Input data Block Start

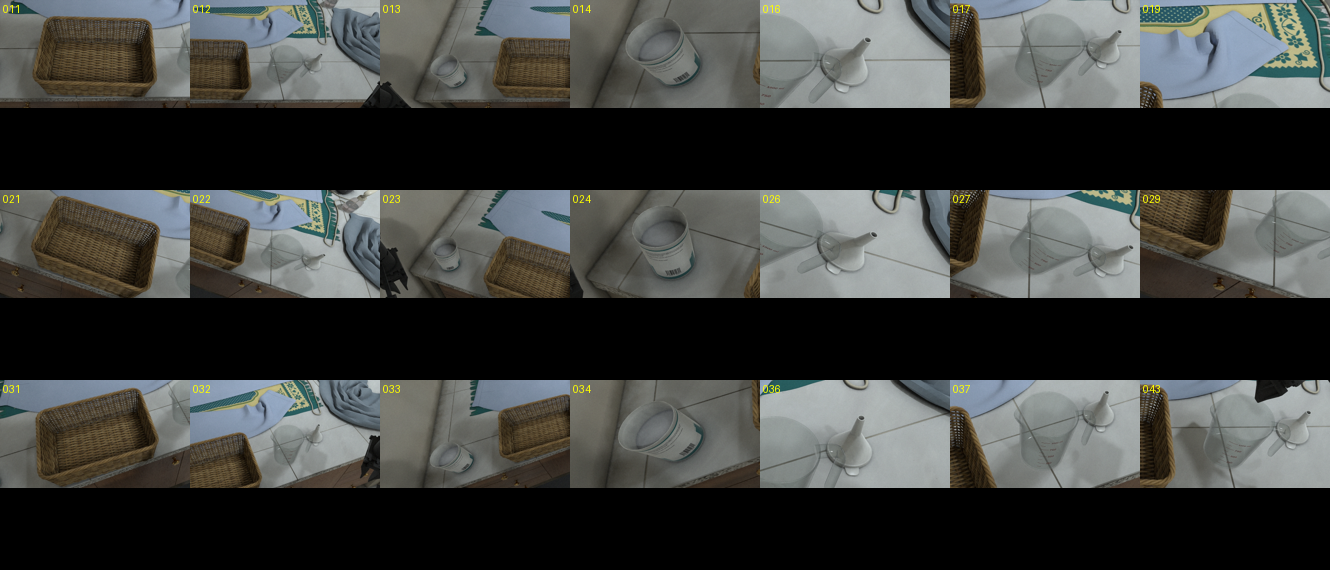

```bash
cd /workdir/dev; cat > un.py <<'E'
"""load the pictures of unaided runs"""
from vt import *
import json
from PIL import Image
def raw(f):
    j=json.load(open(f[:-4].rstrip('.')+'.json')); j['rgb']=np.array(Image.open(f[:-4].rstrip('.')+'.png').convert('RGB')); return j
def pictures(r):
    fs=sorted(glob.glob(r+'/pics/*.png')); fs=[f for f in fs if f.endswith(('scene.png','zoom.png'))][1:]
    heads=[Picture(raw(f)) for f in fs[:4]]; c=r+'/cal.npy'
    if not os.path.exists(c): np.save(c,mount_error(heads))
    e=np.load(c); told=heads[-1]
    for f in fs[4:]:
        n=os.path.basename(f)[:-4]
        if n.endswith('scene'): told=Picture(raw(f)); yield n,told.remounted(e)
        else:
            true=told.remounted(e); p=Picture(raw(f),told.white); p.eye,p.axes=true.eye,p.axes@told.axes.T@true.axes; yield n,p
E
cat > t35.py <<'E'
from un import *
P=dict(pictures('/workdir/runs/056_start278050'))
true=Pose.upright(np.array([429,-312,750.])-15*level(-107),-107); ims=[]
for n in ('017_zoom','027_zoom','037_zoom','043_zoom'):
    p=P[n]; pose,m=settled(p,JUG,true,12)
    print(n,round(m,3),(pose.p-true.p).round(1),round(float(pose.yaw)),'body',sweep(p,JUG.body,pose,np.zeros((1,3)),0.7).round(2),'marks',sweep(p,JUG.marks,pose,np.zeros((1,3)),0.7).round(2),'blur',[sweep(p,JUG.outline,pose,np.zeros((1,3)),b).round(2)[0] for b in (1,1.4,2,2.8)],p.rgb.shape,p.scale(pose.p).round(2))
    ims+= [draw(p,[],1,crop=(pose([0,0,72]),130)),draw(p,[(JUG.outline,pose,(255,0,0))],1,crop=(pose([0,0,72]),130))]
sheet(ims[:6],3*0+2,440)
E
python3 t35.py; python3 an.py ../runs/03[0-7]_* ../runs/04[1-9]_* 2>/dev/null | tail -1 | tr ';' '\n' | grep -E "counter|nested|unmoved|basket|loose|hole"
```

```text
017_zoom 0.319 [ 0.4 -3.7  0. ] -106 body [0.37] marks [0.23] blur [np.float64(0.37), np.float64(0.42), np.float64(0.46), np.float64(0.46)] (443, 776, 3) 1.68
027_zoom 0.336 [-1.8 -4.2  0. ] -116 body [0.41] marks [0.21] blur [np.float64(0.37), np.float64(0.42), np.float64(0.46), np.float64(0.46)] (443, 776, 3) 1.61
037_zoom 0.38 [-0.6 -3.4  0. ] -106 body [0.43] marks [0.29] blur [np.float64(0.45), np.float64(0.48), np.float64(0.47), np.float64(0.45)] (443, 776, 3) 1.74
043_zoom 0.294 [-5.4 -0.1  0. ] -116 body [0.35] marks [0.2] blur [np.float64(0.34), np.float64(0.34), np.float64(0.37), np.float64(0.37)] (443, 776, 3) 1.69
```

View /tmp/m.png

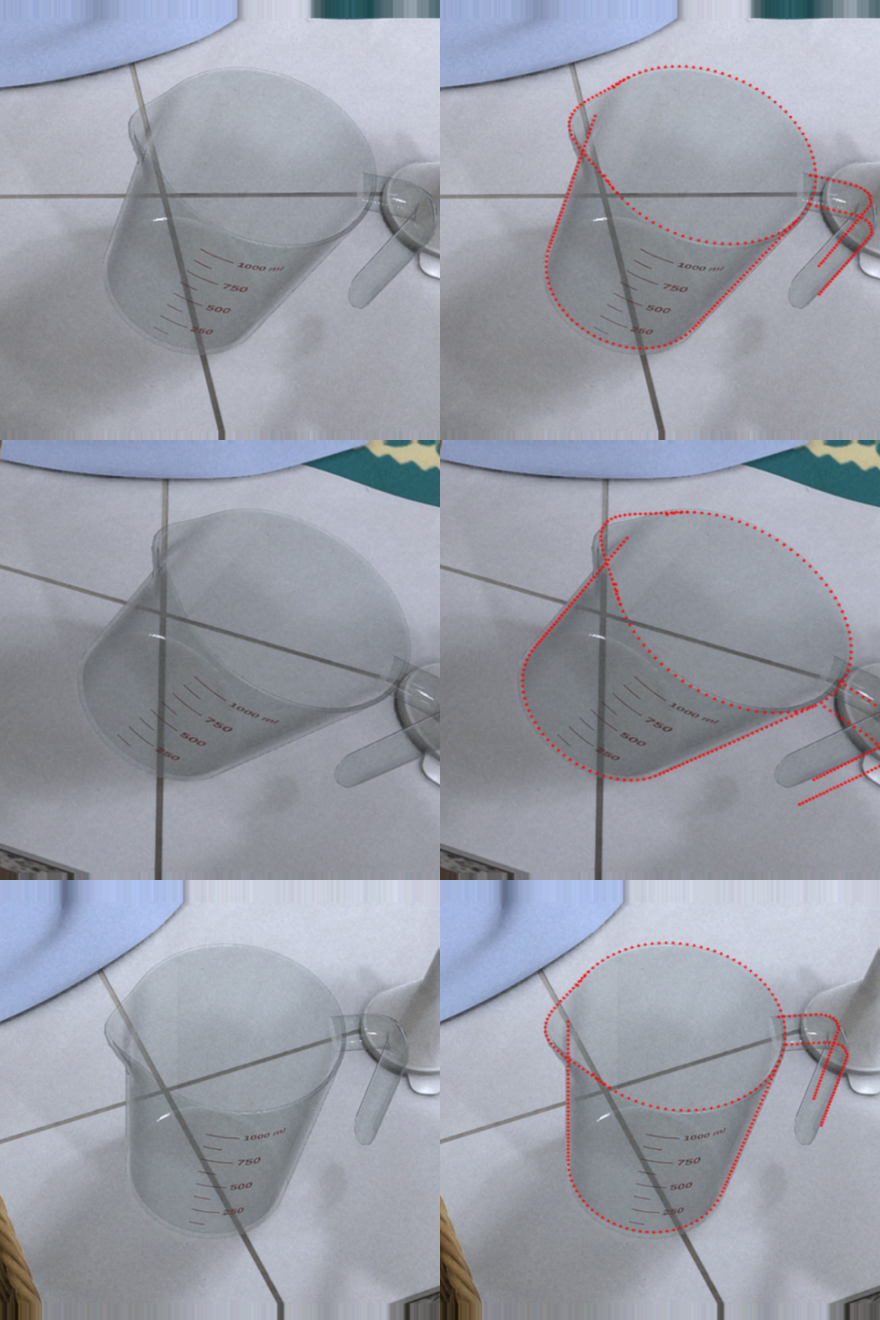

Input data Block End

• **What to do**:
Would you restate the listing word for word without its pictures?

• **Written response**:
```bash
cd /workdir/dev; cat > un.py <<'E'
"""load the pictures of unaided runs"""
from vt import *
import json
from PIL import Image
def raw(f):
    j=json.load(open(f[:-4].rstrip('.')+'.json')); j['rgb']=np.array(Image.open(f[:-4].rstrip('.')+'.png').convert('RGB')); return j
def pictures(r):
    fs=sorted(glob.glob(r+'/pics/*.png')); fs=[f for f in fs if f.endswith(('scene.png','zoom.png'))][1:]
    heads=[Picture(raw(f)) for f in fs[:4]]; c=r+'/cal.npy'
    if not os.path.exists(c): np.save(c,mount_error(heads))
    e=np.load(c); told=heads[-1]
    for f in fs[4:]:
        n=os.path.basename(f)[:-4]
        if n.endswith('scene'): told=Picture(raw(f)); yield n,told.remounted(e)
        else:
            true=told.remounted(e); p=Picture(raw(f),told.white); p.eye,p.axes=true.eye,p.axes@told.axes.T@true.axes; yield n,p
E
cat > t35.py <<'E'
from un import *
P=dict(pictures('/workdir/runs/056_start278050'))
true=Pose.upright(np.array([429,-312,750.])-15*level(-107),-107); ims=[]
for n in ('017_zoom','027_zoom','037_zoom','043_zoom'):
    p=P[n]; pose,m=settled(p,JUG,true,12)
    print(n,round(m,3),(pose.p-true.p).round(1),round(float(pose.yaw)),'body',sweep(p,JUG.body,pose,np.zeros((1,3)),0.7).round(2),'marks',sweep(p,JUG.marks,pose,np.zeros((1,3)),0.7).round(2),'blur',[sweep(p,JUG.outline,pose,np.zeros((1,3)),b).round(2)[0] for b in (1,1.4,2,2.8)],p.rgb.shape,p.scale(pose.p).round(2))
    ims+= [draw(p,[],1,crop=(pose([0,0,72]),130)),draw(p,[(JUG.outline,pose,(255,0,0))],1,crop=(pose([0,0,72]),130))]
sheet(ims[:6],3*0+2,440)
E
python3 t35.py; python3 an.py ../runs/03[0-7]_* ../runs/04[1-9]_* 2>/dev/null | tail -1 | tr ';' '\n' | grep -E "counter|nested|unmoved|basket|loose|hole"
```

```text
017_zoom 0.319 [ 0.4 -3.7  0. ] -106 body [0.37] marks [0.23] blur [np.float64(0.37), np.float64(0.42), np.float64(0.46), np.float64(0.46)] (443, 776, 3) 1.68
027_zoom 0.336 [-1.8 -4.2  0. ] -116 body [0.41] marks [0.21] blur [np.float64(0.37), np.float64(0.42), np.float64(0.46), np.float64(0.46)] (443, 776, 3) 1.61
037_zoom 0.38 [-0.6 -3.4  0. ] -106 body [0.43] marks [0.29] blur [np.float64(0.45), np.float64(0.48), np.float64(0.47), np.float64(0.45)] (443, 776, 3) 1.74
043_zoom 0.294 [-5.4 -0.1  0. ] -116 body [0.35] marks [0.2] blur [np.float64(0.34), np.float64(0.34), np.float64(0.37), np.float64(0.37)] (443, 776, 3) 1.69
```

View /tmp/m.png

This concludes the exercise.